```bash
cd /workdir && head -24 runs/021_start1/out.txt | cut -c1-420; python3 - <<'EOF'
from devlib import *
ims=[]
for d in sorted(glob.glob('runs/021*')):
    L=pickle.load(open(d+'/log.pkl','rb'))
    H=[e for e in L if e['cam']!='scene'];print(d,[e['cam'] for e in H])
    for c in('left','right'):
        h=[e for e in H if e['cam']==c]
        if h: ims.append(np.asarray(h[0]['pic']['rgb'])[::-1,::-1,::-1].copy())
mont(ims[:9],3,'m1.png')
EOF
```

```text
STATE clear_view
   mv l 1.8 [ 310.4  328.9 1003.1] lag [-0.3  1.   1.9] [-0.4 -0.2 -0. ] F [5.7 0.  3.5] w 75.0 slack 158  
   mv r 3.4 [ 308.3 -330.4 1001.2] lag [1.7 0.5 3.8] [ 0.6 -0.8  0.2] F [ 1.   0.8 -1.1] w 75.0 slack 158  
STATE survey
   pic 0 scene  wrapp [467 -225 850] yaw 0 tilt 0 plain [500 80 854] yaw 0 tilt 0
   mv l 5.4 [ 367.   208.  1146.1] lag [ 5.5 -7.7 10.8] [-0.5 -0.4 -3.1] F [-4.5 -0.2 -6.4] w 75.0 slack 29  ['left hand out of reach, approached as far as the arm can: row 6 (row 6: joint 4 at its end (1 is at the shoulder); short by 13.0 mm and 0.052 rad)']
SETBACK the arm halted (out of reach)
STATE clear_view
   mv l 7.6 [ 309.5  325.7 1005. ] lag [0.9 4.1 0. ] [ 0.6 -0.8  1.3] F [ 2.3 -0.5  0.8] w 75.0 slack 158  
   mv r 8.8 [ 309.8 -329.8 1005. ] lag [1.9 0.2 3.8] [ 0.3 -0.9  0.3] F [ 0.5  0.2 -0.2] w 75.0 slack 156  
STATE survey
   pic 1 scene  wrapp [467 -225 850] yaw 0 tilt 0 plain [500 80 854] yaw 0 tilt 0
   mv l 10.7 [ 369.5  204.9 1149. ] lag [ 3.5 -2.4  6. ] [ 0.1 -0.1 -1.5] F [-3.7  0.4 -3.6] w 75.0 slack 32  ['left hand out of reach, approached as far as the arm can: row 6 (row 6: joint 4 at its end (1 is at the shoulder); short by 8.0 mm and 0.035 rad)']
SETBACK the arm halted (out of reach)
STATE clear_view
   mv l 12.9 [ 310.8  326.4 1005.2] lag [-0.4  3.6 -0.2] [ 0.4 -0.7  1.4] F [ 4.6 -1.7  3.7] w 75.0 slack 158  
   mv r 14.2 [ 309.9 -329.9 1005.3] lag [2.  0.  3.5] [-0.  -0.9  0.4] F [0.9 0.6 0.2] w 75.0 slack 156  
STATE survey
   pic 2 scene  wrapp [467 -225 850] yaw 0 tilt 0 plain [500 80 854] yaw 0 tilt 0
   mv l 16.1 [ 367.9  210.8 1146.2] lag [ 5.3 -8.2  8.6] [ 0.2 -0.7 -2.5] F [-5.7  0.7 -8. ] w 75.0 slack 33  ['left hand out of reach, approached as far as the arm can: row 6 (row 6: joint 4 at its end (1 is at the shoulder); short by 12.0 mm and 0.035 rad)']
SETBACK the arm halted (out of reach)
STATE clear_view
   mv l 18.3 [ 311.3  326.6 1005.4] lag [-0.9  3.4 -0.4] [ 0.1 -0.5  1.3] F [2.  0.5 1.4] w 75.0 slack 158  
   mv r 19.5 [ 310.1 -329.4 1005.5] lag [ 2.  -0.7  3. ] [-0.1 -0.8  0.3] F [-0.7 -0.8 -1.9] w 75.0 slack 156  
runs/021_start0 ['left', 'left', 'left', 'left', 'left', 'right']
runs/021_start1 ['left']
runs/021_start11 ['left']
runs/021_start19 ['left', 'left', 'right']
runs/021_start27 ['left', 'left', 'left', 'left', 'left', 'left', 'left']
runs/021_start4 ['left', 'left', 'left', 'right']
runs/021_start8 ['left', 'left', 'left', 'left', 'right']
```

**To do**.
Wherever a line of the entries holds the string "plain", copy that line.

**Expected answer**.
   pic 0 scene  wrapp [467 -225 850] yaw 0 tilt 0 plain [500 80 854] yaw 0 tilt 0
   pic 1 scene  wrapp [467 -225 850] yaw 0 tilt 0 plain [500 80 854] yaw 0 tilt 0
   pic 2 scene  wrapp [467 -225 850] yaw 0 tilt 0 plain [500 80 854] yaw 0 tilt 0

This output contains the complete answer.